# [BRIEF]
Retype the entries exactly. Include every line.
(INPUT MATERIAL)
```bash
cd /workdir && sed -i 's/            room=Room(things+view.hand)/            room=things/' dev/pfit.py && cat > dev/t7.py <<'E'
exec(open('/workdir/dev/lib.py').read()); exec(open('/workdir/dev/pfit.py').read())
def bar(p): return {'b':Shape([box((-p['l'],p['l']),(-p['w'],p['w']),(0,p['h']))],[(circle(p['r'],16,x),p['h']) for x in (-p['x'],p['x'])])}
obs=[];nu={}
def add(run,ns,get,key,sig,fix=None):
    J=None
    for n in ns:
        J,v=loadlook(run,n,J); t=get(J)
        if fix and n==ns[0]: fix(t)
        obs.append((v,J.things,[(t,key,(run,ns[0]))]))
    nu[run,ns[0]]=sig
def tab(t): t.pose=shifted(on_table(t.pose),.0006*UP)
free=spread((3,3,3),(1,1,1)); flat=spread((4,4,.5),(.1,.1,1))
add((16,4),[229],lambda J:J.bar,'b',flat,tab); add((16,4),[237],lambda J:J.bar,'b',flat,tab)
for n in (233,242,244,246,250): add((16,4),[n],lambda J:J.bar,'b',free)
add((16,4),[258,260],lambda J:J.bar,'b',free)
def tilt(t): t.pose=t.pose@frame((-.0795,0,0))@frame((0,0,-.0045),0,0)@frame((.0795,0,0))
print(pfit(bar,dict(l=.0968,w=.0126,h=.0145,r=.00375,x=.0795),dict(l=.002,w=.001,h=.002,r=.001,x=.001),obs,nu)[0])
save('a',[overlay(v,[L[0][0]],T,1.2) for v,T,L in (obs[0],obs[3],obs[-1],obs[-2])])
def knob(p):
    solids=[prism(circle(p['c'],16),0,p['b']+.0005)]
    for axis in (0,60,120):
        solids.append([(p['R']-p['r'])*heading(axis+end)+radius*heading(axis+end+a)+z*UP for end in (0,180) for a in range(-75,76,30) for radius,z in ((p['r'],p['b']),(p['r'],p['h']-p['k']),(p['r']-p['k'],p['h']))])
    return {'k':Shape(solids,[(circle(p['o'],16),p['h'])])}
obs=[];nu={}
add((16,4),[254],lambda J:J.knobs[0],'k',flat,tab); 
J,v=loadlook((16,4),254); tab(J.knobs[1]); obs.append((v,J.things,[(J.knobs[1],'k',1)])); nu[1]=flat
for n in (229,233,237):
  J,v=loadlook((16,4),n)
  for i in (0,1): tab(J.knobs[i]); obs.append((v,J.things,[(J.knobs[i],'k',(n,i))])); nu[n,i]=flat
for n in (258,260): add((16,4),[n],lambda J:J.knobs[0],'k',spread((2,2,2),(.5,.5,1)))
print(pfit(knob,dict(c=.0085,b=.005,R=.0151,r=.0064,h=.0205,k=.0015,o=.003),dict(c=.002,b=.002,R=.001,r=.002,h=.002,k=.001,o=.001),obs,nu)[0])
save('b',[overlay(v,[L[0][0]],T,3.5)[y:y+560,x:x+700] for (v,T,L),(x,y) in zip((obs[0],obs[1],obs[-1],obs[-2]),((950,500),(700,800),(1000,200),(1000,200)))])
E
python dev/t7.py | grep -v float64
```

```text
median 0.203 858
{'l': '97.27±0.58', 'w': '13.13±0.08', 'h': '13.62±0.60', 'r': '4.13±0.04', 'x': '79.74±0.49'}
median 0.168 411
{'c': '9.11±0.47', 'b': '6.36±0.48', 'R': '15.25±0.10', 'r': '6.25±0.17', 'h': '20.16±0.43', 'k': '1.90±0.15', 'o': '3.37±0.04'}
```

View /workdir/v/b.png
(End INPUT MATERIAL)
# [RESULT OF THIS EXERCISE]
```bash
cd /workdir && sed -i 's/            room=Room(things+view.hand)/            room=things/' dev/pfit.py && cat > dev/t7.py <<'E'
exec(open('/workdir/dev/lib.py').read()); exec(open('/workdir/dev/pfit.py').read())
def bar(p): return {'b':Shape([box((-p['l'],p['l']),(-p['w'],p['w']),(0,p['h']))],[(circle(p['r'],16,x),p['h']) for x in (-p['x'],p['x'])])}
obs=[];nu={}
def add(run,ns,get,key,sig,fix=None):
    J=None
    for n in ns:
        J,v=loadlook(run,n,J); t=get(J)
        if fix and n==ns[0]: fix(t)
        obs.append((v,J.things,[(t,key,(run,ns[0]))]))
    nu[run,ns[0]]=sig
def tab(t): t.pose=shifted(on_table(t.pose),.0006*UP)
free=spread((3,3,3),(1,1,1)); flat=spread((4,4,.5),(.1,.1,1))
add((16,4),[229],lambda J:J.bar,'b',flat,tab); add((16,4),[237],lambda J:J.bar,'b',flat,tab)
for n in (233,242,244,246,250): add((16,4),[n],lambda J:J.bar,'b',free)
add((16,4),[258,260],lambda J:J.bar,'b',free)
def tilt(t): t.pose=t.pose@frame((-.0795,0,0))@frame((0,0,-.0045),0,0)@frame((.0795,0,0))
print(pfit(bar,dict(l=.0968,w=.0126,h=.0145,r=.00375,x=.0795),dict(l=.002,w=.001,h=.002,r=.001,x=.001),obs,nu)[0])
save('a',[overlay(v,[L[0][0]],T,1.2) for v,T,L in (obs[0],obs[3],obs[-1],obs[-2])])
def knob(p):
    solids=[prism(circle(p['c'],16),0,p['b']+.0005)]
    for axis in (0,60,120):
        solids.append([(p['R']-p['r'])*heading(axis+end)+radius*heading(axis+end+a)+z*UP for end in (0,180) for a in range(-75,76,30) for radius,z in ((p['r'],p['b']),(p['r'],p['h']-p['k']),(p['r']-p['k'],p['h']))])
    return {'k':Shape(solids,[(circle(p['o'],16),p['h'])])}
obs=[];nu={}
add((16,4),[254],lambda J:J.knobs[0],'k',flat,tab); 
J,v=loadlook((16,4),254); tab(J.knobs[1]); obs.append((v,J.things,[(J.knobs[1],'k',1)])); nu[1]=flat
for n in (229,233,237):
  J,v=loadlook((16,4),n)
  for i in (0,1): tab(J.knobs[i]); obs.append((v,J.things,[(J.knobs[i],'k',(n,i))])); nu[n,i]=flat
for n in (258,260): add((16,4),[n],lambda J:J.knobs[0],'k',spread((2,2,2),(.5,.5,1)))
print(pfit(knob,dict(c=.0085,b=.005,R=.0151,r=.0064,h=.0205,k=.0015,o=.003),dict(c=.002,b=.002,R=.001,r=.002,h=.002,k=.001,o=.001),obs,nu)[0])
save('b',[overlay(v,[L[0][0]],T,3.5)[y:y+560,x:x+700] for (v,T,L),(x,y) in zip((obs[0],obs[1],obs[-1],obs[-2]),((950,500),(700,800),(1000,200),(1000,200)))])
E
python dev/t7.py | grep -v float64
```

```text
median 0.203 858
{'l': '97.27±0.58', 'w': '13.13±0.08', 'h': '13.62±0.60', 'r': '4.13±0.04', 'x': '79.74±0.49'}
median 0.168 411
{'c': '9.11±0.47', 'b': '6.36±0.48', 'R': '15.25±0.10', 'r': '6.25±0.17', 'h': '20.16±0.43', 'k': '1.90±0.15', 'o': '3.37±0.04'}
```

View /workdir/v/b.png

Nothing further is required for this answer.